Alex Moiseev, principal and chief investment officer at Geneva-based alternatives asset manager Dighton Capital Management believes that the oil price will go even higher than the analysts surveyed by Bloomberg. He said:

“There are major lifestyle changes in emerging markets that are putting massive upside pressure on commodities, even compared with just a few years ago, but we are not seeing much increase in production. This is particularly true of oil, which I expect will go to $200 a barrel or more in the next two or three years. The ongoing devaluation of the dollar will only support nominal prices of oil and other commodities.”

But not everyone shares these views. Frank Schallenberger, head of commodities at Landesbank Baden-Wuerttember in Stuttgart, is much more bearish about the oil price, predicting it will average $87 in 2011. “There isn’t much for the bulls. There’s still too much oil,” said Schallenberger.

Barclays Capital, the investment banking arm of Barclays, has made five predictions for the oil price for 2011, none of which is good news for consumers. It said Opec effectively “paved the way” for further price rises, after it “rolled over existing quotas at the latest meeting on 11 December” and failed to make any clear statements of intent about actions it would take to limit uncontrolled price rises. Barclays Capital predictions are as follows:

1. Oil demand will remain strong in 2011, driven largely by China.
2. Supply will matter more than demand, with growth in supply from non-Opec countries slowing.
3. Opec will become more proactive in increasing supply but will not stop $100/barrel oil.
4. Geopolitics will matter (supply constraints will mean that events such as the Nigerian elections could have a major impact on the oil price).
5. Expect more volatility.

Reuters has issued a warning to oil bulls, however, arguing that 2011 should not be mistaken for a rerun of 2008. For a start, one of the big price accelerators in 2008 was the shortage of refining capacity.

There just wasn’t much spare capacity out there back then. If there is one thing that markets are really good at, it is pouring investment into long lead time big ticket capital projects once there are capacity issues. The only problem is that all that capacity tends to come on stream just as demand slackens off – just ask the shipping industry, which overbuilt rather massively and had new ships swinging at anchor once the global downturn hit, with shipyards around the world churning out more surplus ships almost daily. The second half of 2010 was a wonderful time if you had cash and wanted to buy new ships for pennies in the pound. The global refining industry is not in that position, but there is a great deal of refining capacity set to come on stream during 2011, so there will be no premium there for the oil price from capacity issues – rather the reverse.

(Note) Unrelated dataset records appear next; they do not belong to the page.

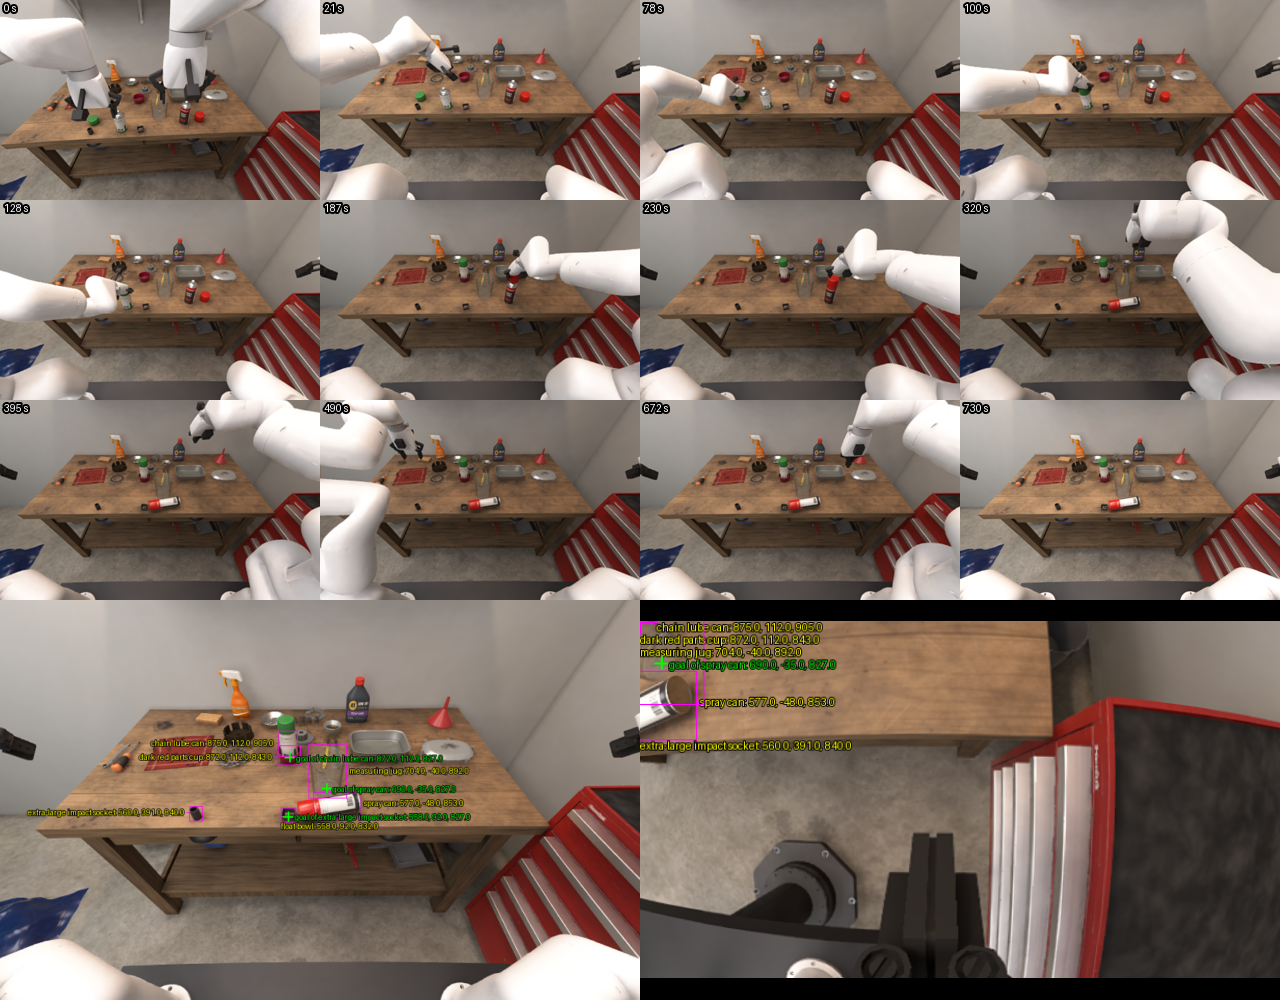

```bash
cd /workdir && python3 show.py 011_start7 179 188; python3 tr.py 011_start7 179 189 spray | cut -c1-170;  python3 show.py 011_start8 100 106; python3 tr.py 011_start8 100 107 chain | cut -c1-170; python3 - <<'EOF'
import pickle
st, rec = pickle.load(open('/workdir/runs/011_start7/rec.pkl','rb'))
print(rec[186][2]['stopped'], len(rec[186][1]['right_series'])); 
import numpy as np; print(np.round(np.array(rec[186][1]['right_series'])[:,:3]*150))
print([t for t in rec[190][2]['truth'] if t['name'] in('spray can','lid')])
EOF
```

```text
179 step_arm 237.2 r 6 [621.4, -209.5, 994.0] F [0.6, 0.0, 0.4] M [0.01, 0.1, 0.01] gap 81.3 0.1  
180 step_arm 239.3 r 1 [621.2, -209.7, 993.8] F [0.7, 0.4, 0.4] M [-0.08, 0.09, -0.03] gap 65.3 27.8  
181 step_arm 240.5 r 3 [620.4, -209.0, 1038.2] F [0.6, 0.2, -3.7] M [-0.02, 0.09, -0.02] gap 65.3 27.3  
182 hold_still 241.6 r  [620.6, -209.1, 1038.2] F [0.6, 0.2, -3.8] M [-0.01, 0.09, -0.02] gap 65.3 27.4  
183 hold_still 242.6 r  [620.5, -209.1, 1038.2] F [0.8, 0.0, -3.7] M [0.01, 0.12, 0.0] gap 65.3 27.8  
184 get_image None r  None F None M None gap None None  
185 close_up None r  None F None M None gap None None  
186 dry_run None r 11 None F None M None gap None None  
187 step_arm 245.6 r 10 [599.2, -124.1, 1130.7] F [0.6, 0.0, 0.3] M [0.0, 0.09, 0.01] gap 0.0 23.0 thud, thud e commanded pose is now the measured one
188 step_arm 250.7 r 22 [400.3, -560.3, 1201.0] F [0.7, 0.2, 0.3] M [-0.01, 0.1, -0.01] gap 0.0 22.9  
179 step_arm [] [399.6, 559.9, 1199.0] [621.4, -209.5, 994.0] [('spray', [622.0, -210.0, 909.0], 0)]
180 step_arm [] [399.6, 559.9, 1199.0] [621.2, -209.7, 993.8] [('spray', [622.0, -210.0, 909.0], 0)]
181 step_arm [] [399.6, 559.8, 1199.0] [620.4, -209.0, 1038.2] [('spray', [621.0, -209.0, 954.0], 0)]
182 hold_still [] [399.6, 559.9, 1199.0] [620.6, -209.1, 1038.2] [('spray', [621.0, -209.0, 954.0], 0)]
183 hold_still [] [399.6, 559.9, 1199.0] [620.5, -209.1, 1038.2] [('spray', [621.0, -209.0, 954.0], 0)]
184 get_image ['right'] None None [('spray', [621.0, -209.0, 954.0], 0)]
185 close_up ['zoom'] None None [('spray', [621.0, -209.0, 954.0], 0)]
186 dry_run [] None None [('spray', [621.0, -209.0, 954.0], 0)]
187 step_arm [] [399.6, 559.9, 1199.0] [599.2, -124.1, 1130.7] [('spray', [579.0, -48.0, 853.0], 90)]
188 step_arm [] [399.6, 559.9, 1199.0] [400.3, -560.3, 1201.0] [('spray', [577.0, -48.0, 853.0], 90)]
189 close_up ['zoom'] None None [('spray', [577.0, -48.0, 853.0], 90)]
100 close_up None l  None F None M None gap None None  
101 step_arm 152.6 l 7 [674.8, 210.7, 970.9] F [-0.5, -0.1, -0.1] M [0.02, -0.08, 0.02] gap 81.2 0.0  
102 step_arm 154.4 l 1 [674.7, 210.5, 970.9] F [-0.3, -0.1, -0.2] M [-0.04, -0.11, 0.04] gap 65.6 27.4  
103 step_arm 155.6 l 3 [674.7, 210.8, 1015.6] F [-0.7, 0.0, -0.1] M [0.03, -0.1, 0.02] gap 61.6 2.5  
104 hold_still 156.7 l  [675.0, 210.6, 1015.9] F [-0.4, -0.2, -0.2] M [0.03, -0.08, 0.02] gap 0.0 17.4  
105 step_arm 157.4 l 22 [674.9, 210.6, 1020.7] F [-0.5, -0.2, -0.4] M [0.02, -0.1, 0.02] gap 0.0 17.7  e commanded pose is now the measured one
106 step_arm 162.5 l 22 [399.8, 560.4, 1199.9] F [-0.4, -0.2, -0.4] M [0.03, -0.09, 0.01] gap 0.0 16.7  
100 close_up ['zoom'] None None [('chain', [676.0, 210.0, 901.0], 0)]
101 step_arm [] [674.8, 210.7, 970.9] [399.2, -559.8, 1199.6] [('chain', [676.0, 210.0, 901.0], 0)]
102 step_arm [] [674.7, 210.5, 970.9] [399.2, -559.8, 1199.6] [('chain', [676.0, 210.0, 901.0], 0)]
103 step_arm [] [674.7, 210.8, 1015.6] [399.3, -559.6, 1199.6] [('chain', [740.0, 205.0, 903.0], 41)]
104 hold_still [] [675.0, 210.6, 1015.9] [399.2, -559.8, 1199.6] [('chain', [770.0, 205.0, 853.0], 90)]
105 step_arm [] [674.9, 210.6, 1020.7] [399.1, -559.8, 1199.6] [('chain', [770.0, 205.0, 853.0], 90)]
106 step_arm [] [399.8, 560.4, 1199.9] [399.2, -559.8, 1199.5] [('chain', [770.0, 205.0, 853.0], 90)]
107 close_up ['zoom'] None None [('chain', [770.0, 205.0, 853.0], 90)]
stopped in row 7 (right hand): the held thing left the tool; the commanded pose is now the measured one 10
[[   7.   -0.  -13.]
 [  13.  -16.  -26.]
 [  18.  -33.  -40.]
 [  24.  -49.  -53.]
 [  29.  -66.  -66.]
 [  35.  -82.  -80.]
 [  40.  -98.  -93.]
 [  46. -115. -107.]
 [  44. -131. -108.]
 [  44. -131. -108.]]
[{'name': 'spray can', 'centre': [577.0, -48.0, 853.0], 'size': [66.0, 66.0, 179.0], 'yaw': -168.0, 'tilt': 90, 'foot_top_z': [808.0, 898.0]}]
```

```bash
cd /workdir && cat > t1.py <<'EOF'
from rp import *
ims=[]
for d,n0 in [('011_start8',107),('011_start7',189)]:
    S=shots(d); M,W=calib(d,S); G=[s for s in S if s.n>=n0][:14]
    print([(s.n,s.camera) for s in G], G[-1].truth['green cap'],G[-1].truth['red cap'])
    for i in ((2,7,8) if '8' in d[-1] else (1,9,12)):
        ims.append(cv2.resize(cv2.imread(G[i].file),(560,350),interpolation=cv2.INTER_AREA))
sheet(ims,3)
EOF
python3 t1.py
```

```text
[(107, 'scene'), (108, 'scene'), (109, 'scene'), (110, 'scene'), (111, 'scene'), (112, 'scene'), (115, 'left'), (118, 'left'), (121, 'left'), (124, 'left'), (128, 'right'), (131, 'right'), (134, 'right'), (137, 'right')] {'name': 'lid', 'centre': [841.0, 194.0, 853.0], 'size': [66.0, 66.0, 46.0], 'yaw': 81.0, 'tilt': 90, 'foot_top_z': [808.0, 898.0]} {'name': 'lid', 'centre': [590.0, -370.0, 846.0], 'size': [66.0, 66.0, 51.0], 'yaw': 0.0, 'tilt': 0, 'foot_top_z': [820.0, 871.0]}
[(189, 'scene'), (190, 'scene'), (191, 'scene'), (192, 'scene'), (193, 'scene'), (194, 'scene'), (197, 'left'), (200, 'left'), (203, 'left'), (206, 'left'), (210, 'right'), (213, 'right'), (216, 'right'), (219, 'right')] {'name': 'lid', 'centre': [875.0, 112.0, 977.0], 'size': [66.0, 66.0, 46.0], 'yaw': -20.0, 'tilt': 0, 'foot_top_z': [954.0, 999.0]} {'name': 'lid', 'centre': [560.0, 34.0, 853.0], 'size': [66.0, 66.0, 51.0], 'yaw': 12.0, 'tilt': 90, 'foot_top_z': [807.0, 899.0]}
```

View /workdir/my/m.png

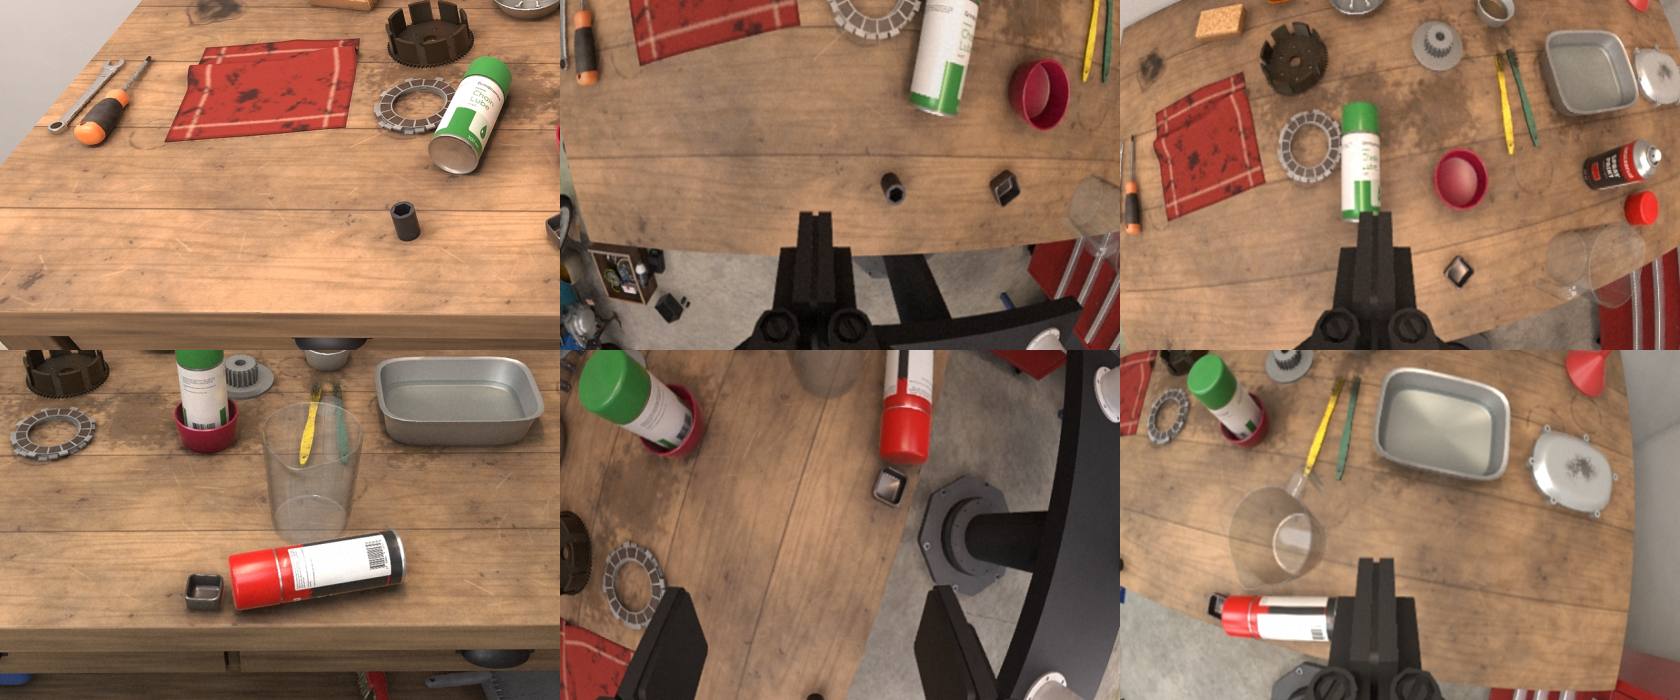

Another big difference over 2008 is that there is nothing like the same penchant for nationalizing resources among oil producing nations. Governments had a merry time in 2008 choking back supply to bump up prices, with Venezuela and Russia leading the pack. Both countries are now much keener to boost output in order to protect their economies. Finally, there is also more capacity coming on stream from countries like Canada and Brazil, with the US oil shale saga also set to generate a significant contribution, at least as far as the US market is concerned.

Speculative flows have a bearing on driving the oil price higher, but oil will be just one of a number of attractive commodity plays in 2011, with wheat, cotton and precious metals all looking very attractive – and possibly more so than oil. With different factors tugging it up and tugging it down oil looks set for a volatile ride in the months ahead.